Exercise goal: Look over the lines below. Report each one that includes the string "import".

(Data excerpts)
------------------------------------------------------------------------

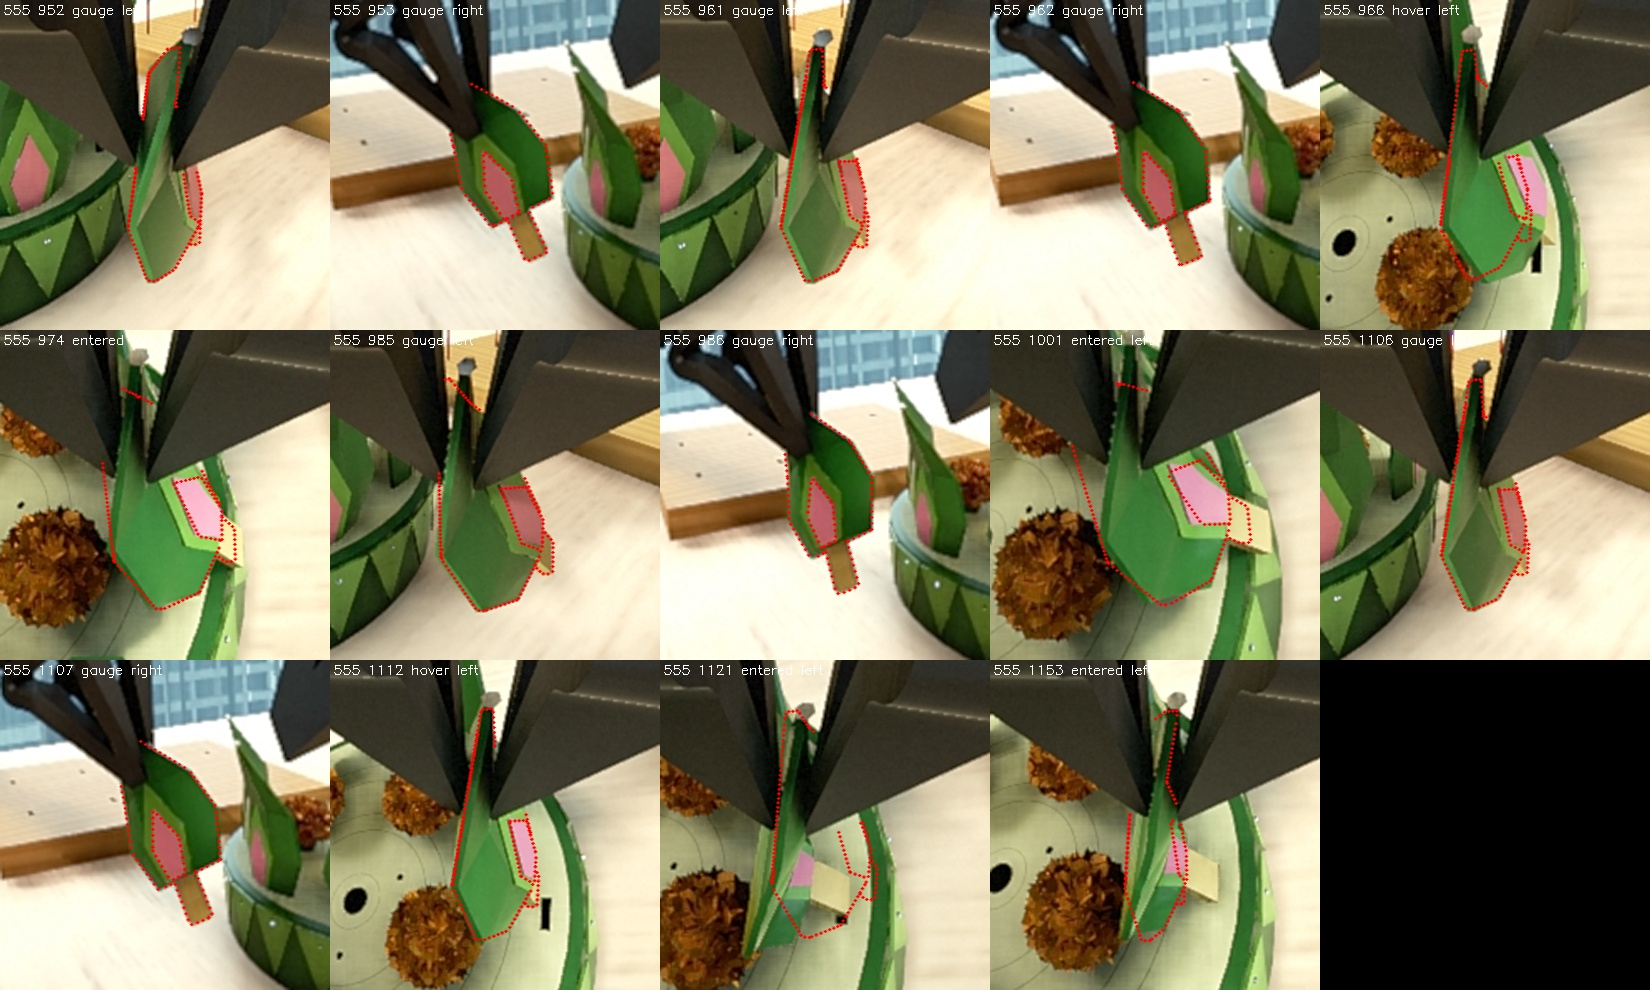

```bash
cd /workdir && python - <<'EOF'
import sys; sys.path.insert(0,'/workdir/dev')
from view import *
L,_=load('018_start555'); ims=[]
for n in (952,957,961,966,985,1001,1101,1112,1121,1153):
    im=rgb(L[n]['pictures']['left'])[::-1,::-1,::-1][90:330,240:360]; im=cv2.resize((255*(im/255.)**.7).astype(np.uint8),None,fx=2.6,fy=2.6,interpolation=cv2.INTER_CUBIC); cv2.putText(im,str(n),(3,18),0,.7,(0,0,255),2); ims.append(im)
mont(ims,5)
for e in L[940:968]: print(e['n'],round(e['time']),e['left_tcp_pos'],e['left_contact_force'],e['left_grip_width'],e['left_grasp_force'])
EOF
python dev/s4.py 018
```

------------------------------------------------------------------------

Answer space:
import sys; sys.path.insert(0,'/workdir/dev')
from view import *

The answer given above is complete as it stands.